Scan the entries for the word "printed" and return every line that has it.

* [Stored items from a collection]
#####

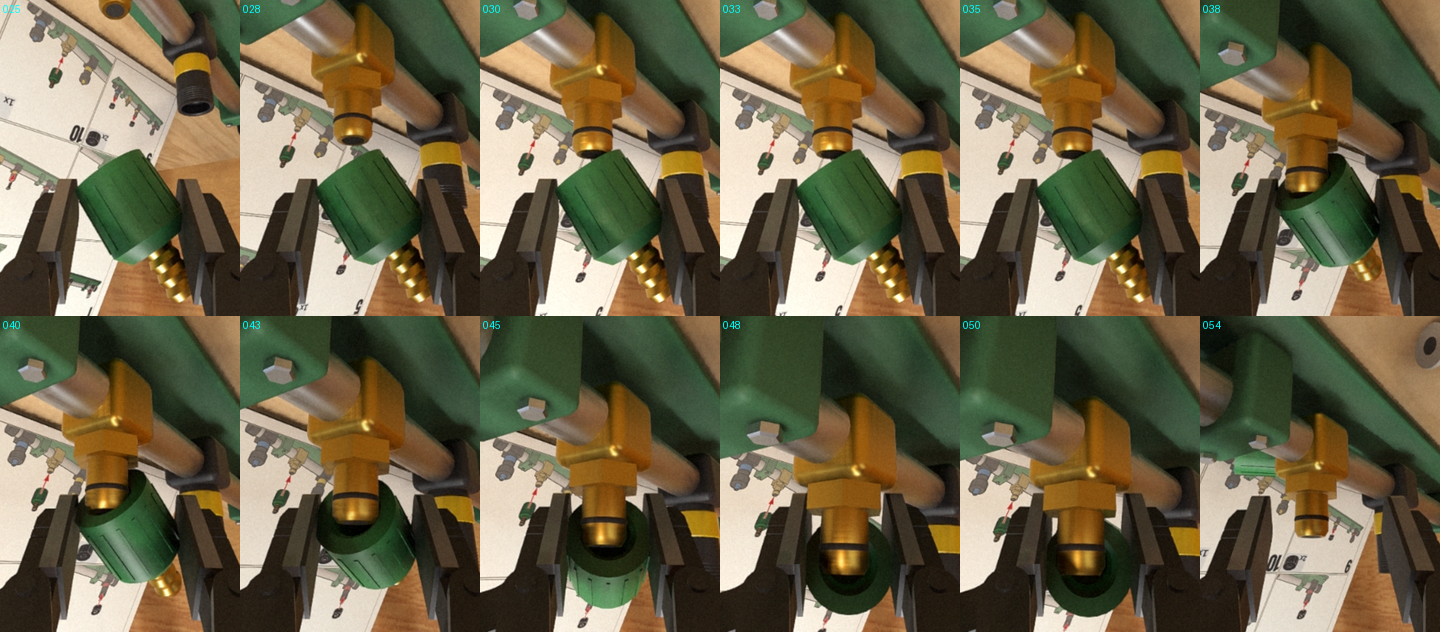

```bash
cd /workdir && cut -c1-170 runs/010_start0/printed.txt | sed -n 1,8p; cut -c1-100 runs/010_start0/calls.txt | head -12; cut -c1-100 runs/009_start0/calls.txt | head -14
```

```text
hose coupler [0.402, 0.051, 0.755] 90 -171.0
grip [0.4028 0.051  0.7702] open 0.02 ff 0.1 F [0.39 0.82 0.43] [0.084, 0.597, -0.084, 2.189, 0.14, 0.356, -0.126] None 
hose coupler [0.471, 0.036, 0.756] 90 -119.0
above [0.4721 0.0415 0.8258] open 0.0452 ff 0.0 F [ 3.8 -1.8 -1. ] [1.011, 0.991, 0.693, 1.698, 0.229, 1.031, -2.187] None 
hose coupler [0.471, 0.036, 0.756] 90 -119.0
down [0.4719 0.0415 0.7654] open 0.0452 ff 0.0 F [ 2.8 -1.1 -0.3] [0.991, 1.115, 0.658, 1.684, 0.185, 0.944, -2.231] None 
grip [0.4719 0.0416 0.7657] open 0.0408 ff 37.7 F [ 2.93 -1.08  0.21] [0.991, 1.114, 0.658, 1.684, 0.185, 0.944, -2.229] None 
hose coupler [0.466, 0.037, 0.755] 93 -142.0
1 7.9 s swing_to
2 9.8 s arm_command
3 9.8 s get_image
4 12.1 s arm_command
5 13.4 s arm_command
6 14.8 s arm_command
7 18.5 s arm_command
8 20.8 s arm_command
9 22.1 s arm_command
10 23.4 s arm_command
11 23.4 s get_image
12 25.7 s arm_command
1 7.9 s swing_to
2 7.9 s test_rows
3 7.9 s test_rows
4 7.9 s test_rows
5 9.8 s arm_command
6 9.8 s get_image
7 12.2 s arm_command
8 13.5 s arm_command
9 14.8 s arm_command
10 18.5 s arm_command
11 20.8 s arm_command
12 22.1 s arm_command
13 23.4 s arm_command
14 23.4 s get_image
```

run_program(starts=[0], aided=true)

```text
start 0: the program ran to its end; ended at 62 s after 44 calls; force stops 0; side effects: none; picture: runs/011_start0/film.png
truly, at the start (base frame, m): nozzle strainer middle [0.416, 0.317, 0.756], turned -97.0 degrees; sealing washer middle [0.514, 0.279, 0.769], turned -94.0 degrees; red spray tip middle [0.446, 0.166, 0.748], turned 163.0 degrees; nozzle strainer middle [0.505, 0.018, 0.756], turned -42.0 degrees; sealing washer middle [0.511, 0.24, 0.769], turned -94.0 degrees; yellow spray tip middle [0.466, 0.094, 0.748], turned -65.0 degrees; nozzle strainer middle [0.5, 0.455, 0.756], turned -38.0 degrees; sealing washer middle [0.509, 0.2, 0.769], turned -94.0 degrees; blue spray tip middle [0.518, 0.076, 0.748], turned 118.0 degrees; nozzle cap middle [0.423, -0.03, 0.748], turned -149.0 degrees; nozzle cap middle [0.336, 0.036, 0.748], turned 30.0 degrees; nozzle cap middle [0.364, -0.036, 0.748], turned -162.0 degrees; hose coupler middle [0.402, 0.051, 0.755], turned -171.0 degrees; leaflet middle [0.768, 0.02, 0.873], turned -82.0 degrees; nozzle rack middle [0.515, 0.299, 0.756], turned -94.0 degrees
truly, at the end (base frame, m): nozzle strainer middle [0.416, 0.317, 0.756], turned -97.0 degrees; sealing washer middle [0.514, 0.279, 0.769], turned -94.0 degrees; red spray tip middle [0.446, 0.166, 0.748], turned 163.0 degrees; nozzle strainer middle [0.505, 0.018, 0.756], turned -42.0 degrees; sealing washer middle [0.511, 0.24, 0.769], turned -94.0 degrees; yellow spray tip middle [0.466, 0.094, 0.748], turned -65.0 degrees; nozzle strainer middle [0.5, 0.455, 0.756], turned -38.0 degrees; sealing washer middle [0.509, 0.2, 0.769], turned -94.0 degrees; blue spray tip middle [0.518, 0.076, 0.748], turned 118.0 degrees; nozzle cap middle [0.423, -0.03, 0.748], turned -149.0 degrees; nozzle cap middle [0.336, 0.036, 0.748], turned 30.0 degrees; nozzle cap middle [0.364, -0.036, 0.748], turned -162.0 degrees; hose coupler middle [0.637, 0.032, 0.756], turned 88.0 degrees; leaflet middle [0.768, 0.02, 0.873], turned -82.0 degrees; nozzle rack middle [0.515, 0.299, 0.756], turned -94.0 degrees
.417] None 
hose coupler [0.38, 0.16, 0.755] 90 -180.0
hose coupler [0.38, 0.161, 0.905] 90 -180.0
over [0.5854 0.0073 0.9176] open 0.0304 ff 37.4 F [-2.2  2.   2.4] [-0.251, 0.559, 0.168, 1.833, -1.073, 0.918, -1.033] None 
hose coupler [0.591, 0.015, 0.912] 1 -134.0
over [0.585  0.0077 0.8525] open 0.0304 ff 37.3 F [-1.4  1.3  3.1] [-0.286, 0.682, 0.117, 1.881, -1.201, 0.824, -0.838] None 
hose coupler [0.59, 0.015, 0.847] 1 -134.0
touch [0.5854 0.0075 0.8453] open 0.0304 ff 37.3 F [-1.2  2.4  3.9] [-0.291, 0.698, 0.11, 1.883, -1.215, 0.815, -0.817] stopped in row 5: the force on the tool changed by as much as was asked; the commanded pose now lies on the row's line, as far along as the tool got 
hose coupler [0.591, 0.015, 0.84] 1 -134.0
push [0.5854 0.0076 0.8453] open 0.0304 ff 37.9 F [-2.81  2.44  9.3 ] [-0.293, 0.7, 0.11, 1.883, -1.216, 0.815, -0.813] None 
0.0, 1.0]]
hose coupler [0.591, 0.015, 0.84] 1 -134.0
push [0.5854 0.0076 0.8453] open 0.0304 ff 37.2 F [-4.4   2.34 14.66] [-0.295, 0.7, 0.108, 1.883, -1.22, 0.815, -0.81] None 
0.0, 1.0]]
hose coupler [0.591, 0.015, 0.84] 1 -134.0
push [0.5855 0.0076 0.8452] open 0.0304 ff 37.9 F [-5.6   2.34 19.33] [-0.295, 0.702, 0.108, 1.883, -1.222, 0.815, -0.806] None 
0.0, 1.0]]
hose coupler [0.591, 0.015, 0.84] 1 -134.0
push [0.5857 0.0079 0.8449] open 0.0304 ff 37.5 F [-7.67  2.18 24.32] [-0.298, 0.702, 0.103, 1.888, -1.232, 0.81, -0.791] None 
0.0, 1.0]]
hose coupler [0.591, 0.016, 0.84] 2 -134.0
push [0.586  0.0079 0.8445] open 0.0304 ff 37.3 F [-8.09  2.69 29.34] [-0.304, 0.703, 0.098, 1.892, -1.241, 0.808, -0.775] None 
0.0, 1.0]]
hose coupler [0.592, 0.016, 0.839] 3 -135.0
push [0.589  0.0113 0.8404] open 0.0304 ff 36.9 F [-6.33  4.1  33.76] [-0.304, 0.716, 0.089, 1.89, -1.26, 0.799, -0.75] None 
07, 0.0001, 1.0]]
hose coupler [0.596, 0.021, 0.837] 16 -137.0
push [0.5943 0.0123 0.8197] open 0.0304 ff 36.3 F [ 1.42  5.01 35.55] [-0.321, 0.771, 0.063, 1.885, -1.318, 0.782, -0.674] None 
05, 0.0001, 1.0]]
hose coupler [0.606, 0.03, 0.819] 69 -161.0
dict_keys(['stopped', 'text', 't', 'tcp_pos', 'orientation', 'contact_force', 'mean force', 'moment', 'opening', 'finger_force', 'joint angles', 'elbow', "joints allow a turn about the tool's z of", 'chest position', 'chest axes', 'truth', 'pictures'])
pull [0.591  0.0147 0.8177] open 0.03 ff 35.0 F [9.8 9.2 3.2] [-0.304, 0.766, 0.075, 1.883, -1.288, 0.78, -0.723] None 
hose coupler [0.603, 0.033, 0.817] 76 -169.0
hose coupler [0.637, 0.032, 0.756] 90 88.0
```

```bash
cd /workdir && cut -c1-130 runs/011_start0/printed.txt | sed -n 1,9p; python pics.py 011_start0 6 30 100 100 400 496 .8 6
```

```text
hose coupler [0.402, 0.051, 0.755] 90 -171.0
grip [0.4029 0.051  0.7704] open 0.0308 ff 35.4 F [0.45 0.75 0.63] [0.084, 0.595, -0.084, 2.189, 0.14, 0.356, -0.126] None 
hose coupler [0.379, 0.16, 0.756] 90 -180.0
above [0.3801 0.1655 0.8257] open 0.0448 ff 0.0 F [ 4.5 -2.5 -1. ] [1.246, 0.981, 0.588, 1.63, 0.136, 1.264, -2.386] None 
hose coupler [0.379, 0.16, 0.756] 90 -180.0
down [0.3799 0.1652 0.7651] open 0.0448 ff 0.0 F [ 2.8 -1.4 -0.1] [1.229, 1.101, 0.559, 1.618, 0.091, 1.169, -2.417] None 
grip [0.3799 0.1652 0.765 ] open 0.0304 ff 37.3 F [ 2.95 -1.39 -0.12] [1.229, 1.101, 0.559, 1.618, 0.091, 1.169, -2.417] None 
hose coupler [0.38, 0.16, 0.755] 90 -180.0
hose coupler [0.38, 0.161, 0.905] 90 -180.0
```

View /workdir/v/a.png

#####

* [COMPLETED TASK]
cd /workdir && cut -c1-170 runs/010_start0/printed.txt | sed -n 1,8p; cut -c1-100 runs/010_start0/calls.txt | head -12; cut -c1-100 runs/009_start0/calls.txt | head -14
cd /workdir && cut -c1-130 runs/011_start0/printed.txt | sed -n 1,9p; python pics.py 011_start0 6 30 100 100 400 496 .8 6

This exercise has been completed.